Asha pulled her shirt down, showing the scratches.
“Did you do that to yourself?” Maya whispered.
“No,” Asha hissed. “Something is inside my home!”
“Maybe you should talk to Liam,” Maya said gently.
“I’ve tried. His number doesn’t exist anymore.”
Maya paused. “Wait… you said his last name was Cortez?”
Asha nodded.
Maya’s face turned pale.
“Asha… the Cortez family is… well, they aren’t normal.”
“What does that mean?”
Maya swallowed. “Liam had a girlfriend. Or a fiancée. Or something. She died four years ago under very strange circumstances.”
Asha’s blood froze.
“Died? How?”
Maya lowered her voice. “They said she drowned. But the body they found… it didn’t look like drowning. People said it was the family curse.”
Asha shook her head. “What curse?”
“For generations,” Maya said, “every man in that family loses the woman he loves. The ones who get too close… they die. Or disappear.”
Asha felt cold all over.
“You’re telling me I’m being haunted by his dead girlfriend?”
“I’m saying,” Maya whispered, “you got involved with the wrong man.”
That night, Asha didn’t sleep. She lit candles, played calming music, and told herself fear had taken control of her logic.
But at 3:17 a.m., the temperature in her apartment dropped sharply. Her breath fogged in front of her.
The candles flickered violently.
Asha froze.
From the hallway came slow, wet footsteps.
She stood up, trembling, clutching the nearest object—a heavy glass vase.
“Who’s there?” she whispered.
The footsteps stopped.
Silence swallowed the room.
Then—
“You touched what wasn’t yours.”
Asha felt the voice inside her bones. She turned slowly.
The woman stood in the living room doorway—pale, dripping, eyes hollow like two bottomless pits.
Asha stumbled backward, knocking over the table. “Please,” she cried. “I didn’t know!”
“You took my place,” the woman said, voice jagged with sorrow and rage. “You tried to replace what can never be replaced.”
“I wasn’t trying to—”
“You slept with him.”
Asha shook her head. “It was one night—I didn’t even know about you!”

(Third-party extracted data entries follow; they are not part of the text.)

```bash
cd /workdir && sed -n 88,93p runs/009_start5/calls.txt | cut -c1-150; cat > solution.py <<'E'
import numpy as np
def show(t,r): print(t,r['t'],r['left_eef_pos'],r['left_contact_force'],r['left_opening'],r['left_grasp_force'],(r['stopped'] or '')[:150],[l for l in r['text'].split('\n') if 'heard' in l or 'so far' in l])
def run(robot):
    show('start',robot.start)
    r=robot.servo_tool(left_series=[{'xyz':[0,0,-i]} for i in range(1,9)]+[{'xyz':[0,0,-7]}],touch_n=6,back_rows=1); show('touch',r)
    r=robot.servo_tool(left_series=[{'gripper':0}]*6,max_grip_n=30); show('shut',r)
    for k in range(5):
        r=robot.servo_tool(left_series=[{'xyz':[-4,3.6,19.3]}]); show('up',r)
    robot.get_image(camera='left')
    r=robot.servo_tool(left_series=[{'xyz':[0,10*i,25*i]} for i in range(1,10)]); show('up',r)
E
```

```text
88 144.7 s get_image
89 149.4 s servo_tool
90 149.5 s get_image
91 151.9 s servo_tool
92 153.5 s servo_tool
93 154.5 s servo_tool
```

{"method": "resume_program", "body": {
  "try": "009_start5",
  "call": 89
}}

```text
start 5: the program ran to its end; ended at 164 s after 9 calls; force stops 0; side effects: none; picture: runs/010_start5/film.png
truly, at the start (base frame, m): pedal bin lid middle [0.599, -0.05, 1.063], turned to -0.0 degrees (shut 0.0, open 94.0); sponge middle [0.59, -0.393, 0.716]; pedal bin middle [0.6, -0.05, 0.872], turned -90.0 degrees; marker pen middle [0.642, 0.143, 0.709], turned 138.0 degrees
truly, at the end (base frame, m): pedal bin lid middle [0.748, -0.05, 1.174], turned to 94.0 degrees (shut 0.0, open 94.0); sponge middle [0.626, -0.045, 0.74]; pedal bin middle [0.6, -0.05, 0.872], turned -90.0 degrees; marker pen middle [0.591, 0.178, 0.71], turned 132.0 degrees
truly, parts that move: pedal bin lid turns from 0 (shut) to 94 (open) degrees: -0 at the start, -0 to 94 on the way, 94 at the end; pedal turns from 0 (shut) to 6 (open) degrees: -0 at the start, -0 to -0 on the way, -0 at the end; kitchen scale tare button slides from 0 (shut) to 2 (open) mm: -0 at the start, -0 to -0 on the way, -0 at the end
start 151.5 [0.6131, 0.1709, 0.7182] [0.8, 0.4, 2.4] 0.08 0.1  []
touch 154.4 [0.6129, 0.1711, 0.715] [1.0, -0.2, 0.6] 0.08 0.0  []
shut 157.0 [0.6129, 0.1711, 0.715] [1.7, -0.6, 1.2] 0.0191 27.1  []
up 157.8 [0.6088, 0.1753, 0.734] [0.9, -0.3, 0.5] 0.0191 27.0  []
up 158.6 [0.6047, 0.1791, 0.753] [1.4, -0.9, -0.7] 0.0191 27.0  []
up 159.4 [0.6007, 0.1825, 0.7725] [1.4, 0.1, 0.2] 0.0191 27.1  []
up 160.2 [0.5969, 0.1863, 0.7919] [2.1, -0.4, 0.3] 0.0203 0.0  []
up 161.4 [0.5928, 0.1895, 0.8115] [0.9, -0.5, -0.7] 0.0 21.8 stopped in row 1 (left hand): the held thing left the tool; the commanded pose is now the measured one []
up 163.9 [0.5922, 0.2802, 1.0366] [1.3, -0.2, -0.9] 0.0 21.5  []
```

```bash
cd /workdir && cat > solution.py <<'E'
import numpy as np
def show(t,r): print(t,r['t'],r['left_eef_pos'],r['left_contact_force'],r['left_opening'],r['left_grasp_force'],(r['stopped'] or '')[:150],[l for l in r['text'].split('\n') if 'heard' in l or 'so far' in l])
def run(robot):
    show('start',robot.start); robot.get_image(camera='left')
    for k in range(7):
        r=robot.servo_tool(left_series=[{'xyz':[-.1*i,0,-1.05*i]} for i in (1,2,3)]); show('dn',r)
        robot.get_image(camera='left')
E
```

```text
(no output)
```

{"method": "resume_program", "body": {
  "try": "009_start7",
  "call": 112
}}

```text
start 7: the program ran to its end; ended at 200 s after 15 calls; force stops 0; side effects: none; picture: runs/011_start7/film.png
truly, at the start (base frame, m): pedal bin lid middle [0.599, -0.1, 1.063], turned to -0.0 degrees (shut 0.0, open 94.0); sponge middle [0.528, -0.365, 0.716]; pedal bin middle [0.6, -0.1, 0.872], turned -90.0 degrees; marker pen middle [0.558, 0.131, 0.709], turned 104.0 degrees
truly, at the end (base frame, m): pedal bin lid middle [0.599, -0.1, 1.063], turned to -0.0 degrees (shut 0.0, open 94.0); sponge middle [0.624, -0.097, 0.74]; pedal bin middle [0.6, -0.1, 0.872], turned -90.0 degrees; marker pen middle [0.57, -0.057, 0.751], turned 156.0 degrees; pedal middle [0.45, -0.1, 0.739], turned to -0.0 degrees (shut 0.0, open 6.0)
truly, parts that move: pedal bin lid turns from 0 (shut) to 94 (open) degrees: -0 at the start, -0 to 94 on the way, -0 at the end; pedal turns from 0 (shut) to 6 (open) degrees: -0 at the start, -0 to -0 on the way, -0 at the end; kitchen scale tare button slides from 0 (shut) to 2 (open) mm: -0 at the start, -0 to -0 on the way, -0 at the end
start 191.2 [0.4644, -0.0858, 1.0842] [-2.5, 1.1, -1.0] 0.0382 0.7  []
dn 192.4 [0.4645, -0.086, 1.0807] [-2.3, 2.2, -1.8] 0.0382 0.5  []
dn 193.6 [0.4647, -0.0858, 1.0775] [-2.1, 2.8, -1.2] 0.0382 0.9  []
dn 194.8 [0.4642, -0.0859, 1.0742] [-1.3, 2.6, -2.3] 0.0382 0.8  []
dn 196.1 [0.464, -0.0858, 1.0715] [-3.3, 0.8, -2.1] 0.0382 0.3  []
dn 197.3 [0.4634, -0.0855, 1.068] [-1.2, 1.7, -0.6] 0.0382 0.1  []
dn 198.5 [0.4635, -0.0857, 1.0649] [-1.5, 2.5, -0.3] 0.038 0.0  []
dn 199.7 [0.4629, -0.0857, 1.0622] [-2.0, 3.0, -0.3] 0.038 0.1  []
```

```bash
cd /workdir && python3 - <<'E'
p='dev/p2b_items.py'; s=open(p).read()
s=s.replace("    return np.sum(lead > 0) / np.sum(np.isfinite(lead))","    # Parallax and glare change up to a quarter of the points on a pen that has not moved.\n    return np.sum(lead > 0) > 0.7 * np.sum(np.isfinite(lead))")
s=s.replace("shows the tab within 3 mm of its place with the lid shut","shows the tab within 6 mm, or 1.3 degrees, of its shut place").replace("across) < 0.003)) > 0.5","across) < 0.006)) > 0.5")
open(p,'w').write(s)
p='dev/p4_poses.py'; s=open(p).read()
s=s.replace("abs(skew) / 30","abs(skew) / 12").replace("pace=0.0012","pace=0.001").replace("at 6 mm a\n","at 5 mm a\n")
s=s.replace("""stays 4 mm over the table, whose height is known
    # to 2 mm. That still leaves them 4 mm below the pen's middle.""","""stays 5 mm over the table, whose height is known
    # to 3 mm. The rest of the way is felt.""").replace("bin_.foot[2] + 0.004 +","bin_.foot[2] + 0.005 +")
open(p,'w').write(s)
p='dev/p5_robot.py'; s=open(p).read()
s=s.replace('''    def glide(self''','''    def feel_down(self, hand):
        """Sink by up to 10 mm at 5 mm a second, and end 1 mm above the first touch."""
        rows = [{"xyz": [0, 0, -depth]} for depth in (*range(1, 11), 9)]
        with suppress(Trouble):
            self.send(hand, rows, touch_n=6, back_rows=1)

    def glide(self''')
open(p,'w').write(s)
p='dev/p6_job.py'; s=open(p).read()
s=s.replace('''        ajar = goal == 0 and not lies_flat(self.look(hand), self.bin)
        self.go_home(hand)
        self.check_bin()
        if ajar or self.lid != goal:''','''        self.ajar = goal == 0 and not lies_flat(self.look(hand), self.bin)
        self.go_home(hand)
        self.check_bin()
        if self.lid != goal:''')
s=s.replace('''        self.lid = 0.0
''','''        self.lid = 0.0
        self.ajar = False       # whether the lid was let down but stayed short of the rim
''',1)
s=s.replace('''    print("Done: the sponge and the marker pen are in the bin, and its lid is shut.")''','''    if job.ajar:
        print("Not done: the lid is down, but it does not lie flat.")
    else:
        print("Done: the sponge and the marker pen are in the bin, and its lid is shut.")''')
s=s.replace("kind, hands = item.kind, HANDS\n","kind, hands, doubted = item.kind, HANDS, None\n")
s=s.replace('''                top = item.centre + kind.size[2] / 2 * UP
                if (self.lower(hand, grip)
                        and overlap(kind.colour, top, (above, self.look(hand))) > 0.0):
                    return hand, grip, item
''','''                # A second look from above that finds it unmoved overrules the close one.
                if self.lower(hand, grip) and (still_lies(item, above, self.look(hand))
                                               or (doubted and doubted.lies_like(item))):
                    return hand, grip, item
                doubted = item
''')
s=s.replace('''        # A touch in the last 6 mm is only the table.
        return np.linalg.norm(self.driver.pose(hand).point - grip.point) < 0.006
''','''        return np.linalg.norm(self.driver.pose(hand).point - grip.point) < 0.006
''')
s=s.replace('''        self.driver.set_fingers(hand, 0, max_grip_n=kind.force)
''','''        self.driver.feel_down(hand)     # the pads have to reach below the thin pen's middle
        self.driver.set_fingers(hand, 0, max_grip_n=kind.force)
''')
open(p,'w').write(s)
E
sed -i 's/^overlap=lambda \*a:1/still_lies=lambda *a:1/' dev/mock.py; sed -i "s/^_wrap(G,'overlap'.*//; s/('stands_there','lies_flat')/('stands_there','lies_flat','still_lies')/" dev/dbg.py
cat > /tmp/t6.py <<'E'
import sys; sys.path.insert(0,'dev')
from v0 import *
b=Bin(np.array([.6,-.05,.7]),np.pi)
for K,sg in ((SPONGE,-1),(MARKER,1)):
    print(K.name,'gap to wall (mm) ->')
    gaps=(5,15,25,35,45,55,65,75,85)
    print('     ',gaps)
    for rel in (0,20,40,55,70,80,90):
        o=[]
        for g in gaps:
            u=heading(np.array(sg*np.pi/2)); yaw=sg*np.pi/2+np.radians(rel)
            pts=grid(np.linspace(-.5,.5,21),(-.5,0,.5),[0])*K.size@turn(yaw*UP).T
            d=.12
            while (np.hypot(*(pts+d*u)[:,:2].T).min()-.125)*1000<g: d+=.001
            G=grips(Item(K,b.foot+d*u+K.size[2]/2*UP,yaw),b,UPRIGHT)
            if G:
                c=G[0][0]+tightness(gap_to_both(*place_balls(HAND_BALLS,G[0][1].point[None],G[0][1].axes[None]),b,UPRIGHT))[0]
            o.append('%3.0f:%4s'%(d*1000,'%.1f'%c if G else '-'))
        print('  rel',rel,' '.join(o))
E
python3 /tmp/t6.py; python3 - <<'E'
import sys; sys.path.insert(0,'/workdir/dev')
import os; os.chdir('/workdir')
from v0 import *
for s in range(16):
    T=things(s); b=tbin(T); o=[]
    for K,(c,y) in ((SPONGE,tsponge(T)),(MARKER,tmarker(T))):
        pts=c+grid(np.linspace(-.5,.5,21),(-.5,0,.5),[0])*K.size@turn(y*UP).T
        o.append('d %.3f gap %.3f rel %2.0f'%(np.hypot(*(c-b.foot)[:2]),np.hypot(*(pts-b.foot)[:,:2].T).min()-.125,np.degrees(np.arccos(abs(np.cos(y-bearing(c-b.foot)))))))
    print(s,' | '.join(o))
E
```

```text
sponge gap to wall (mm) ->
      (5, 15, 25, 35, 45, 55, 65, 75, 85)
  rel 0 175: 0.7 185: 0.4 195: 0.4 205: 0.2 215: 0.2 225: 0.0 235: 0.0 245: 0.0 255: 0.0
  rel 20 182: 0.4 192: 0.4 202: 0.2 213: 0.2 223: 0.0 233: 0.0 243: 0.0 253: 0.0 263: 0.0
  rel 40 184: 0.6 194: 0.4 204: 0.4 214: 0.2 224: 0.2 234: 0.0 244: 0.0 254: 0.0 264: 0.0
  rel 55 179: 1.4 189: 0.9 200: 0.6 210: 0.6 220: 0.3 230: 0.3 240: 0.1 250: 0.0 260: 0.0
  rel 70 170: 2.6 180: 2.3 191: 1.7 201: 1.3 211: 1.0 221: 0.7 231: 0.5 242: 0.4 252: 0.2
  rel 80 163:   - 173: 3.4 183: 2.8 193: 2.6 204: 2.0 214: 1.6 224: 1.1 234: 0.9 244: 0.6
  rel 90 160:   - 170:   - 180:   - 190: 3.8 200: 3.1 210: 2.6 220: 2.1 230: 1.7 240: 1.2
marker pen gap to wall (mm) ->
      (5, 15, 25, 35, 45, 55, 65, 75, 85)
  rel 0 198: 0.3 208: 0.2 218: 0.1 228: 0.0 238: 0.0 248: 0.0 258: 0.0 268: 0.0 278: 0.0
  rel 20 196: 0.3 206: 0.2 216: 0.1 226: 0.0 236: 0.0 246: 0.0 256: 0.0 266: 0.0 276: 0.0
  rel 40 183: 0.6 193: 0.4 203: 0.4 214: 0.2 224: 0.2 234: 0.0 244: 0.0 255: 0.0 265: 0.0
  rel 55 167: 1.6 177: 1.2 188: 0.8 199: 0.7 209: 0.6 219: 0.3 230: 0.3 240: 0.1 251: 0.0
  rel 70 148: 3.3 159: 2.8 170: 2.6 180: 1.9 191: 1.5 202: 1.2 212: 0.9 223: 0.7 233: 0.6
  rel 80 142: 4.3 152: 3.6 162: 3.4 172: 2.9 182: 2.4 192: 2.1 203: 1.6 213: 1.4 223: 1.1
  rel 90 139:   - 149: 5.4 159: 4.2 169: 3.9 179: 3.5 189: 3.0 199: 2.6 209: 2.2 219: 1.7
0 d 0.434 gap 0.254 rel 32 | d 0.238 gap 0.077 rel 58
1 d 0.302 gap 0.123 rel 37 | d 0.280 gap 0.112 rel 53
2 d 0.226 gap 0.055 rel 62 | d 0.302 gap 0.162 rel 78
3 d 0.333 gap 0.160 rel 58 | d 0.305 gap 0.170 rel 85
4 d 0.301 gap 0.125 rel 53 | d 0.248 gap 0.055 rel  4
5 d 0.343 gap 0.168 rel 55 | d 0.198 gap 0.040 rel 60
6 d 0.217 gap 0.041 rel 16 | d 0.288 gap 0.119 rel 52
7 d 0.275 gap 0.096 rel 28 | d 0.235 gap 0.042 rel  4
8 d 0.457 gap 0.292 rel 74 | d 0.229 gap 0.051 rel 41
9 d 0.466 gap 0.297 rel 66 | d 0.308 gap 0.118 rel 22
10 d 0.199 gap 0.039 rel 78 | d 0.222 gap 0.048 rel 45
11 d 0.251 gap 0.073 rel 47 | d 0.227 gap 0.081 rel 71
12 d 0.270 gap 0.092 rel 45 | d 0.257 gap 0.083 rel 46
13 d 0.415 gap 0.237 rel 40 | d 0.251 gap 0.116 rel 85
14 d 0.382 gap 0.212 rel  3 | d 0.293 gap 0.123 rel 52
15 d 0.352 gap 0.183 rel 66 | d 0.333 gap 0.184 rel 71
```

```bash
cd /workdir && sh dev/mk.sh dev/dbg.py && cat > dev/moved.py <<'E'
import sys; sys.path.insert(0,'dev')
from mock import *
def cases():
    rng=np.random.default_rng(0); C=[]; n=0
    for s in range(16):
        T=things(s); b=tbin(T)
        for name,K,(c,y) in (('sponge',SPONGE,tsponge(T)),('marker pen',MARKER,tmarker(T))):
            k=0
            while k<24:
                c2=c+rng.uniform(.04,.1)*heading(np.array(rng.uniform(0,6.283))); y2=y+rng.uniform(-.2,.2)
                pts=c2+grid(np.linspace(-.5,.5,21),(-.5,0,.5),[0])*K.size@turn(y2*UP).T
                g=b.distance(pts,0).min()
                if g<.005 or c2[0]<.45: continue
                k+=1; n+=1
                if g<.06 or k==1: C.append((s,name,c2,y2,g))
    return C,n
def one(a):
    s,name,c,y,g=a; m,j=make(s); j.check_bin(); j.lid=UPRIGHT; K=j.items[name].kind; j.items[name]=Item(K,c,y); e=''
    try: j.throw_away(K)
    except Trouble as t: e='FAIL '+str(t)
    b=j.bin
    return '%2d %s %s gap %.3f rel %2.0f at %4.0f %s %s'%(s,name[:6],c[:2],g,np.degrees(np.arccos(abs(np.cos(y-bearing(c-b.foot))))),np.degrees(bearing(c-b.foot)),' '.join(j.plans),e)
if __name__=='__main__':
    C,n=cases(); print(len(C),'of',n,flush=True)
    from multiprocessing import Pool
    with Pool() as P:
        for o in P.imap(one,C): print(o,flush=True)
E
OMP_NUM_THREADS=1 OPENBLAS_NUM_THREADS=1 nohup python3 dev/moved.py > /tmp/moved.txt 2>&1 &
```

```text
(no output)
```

The woman stepped closer. With each step, the lights flickered.
“You broke the bond,” the spirit hissed.
Asha backed against the wall. “Please… Liam should’ve told me! I didn’t do anything wrong!”
The woman stopped inches from her face.
For a moment, her expression softened—grief flickering through her hollow eyes.
“He was mine,” she whispered. “And death doesn’t change that.”
Suddenly, a rush of cold air blasted through the apartment, knocking Asha to the ground. The candles went out. Glass shattered. A deep, inhuman whisper filled the room:
“You will not take him from me.”
Asha crawled backward, heart pounding, lungs burning. She reached her front door and yanked it open—stumbling into the hallway and slamming the door behind her.
She didn’t stop running.
The next morning, Asha moved out without returning inside. She left everything—her furniture, her clothes, her photographs. None of it mattered.
She changed her number.
She quit her job.
She left the city without telling anyone where she was going.
Because now she understood.
The consequences of that night weren’t heartbreak or embarrassment.
They were supernatural.
Unavoidable.
Permanent.
Asha had slept with a man whose past was still alive—
and that past was willing to kill to keep him.